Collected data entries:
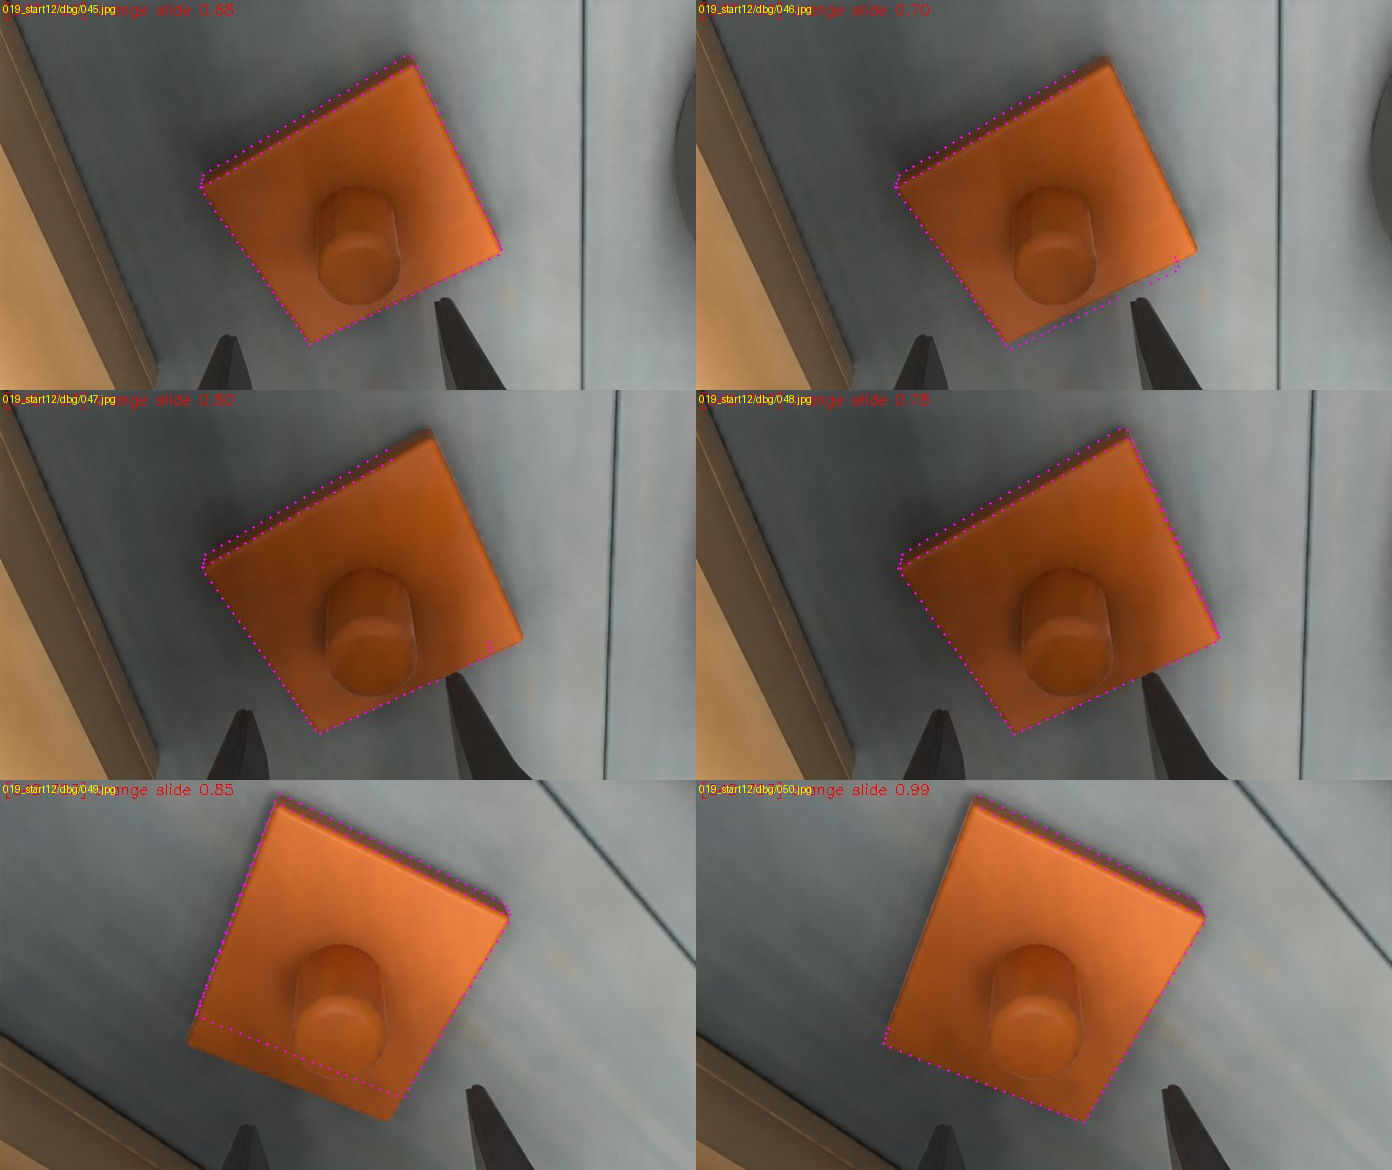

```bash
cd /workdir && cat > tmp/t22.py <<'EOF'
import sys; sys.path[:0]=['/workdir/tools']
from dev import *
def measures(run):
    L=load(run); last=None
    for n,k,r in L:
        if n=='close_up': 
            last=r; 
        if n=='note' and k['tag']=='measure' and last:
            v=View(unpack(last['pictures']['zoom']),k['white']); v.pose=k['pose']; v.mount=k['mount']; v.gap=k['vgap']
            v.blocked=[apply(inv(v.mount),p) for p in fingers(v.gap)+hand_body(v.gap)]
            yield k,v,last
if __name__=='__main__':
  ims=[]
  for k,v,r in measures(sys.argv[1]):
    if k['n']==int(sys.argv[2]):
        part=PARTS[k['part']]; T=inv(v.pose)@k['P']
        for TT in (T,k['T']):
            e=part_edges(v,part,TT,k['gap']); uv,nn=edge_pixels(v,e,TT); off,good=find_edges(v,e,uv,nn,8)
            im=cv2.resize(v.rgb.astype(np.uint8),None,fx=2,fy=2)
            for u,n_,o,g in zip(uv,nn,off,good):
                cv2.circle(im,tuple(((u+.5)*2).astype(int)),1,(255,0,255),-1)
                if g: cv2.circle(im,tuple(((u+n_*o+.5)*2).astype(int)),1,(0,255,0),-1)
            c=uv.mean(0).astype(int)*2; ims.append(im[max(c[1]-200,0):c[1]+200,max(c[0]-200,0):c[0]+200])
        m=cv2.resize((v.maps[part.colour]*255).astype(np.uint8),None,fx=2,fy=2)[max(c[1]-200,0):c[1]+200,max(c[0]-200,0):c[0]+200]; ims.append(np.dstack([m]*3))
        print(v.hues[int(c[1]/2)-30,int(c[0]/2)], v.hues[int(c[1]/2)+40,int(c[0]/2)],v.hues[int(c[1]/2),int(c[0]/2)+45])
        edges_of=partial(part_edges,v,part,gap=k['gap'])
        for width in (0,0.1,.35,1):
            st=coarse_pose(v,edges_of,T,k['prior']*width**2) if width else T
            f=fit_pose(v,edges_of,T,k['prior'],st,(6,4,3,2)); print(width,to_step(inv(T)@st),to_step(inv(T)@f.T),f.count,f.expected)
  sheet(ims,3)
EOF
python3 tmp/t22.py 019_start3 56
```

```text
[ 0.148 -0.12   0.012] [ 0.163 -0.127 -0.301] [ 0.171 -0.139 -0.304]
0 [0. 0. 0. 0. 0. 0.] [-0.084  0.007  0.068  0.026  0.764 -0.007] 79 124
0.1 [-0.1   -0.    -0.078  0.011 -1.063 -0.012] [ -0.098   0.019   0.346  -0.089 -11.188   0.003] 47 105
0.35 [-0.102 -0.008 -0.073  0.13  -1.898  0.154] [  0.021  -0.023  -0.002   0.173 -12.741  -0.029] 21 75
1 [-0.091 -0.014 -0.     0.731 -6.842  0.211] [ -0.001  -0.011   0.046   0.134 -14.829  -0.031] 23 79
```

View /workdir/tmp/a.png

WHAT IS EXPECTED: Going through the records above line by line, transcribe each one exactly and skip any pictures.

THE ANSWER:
```bash
cd /workdir && cat > tmp/t22.py <<'EOF'
import sys; sys.path[:0]=['/workdir/tools']
from dev import *
def measures(run):
    L=load(run); last=None
    for n,k,r in L:
        if n=='close_up': 
            last=r; 
        if n=='note' and k['tag']=='measure' and last:
            v=View(unpack(last['pictures']['zoom']),k['white']); v.pose=k['pose']; v.mount=k['mount']; v.gap=k['vgap']
            v.blocked=[apply(inv(v.mount),p) for p in fingers(v.gap)+hand_body(v.gap)]
            yield k,v,last
if __name__=='__main__':
  ims=[]
  for k,v,r in measures(sys.argv[1]):
    if k['n']==int(sys.argv[2]):
        part=PARTS[k['part']]; T=inv(v.pose)@k['P']
        for TT in (T,k['T']):
            e=part_edges(v,part,TT,k['gap']); uv,nn=edge_pixels(v,e,TT); off,good=find_edges(v,e,uv,nn,8)
            im=cv2.resize(v.rgb.astype(np.uint8),None,fx=2,fy=2)
            for u,n_,o,g in zip(uv,nn,off,good):
                cv2.circle(im,tuple(((u+.5)*2).astype(int)),1,(255,0,255),-1)
                if g: cv2.circle(im,tuple(((u+n_*o+.5)*2).astype(int)),1,(0,255,0),-1)
            c=uv.mean(0).astype(int)*2; ims.append(im[max(c[1]-200,0):c[1]+200,max(c[0]-200,0):c[0]+200])
        m=cv2.resize((v.maps[part.colour]*255).astype(np.uint8),None,fx=2,fy=2)[max(c[1]-200,0):c[1]+200,max(c[0]-200,0):c[0]+200]; ims.append(np.dstack([m]*3))
        print(v.hues[int(c[1]/2)-30,int(c[0]/2)], v.hues[int(c[1]/2)+40,int(c[0]/2)],v.hues[int(c[1]/2),int(c[0]/2)+45])
        edges_of=partial(part_edges,v,part,gap=k['gap'])
        for width in (0,0.1,.35,1):
            st=coarse_pose(v,edges_of,T,k['prior']*width**2) if width else T
            f=fit_pose(v,edges_of,T,k['prior'],st,(6,4,3,2)); print(width,to_step(inv(T)@st),to_step(inv(T)@f.T),f.count,f.expected)
  sheet(ims,3)
EOF
python3 tmp/t22.py 019_start3 56
```

```text
[ 0.148 -0.12   0.012] [ 0.163 -0.127 -0.301] [ 0.171 -0.139 -0.304]
0 [0. 0. 0. 0. 0. 0.] [-0.084  0.007  0.068  0.026  0.764 -0.007] 79 124
0.1 [-0.1   -0.    -0.078  0.011 -1.063 -0.012] [ -0.098   0.019   0.346  -0.089 -11.188   0.003] 47 105
0.35 [-0.102 -0.008 -0.073  0.13  -1.898  0.154] [  0.021  -0.023  -0.002   0.173 -12.741  -0.029] 21 75
1 [-0.091 -0.014 -0.     0.731 -6.842  0.211] [ -0.001  -0.011   0.046   0.134 -14.829  -0.031] 23 79
```

View /workdir/tmp/a.png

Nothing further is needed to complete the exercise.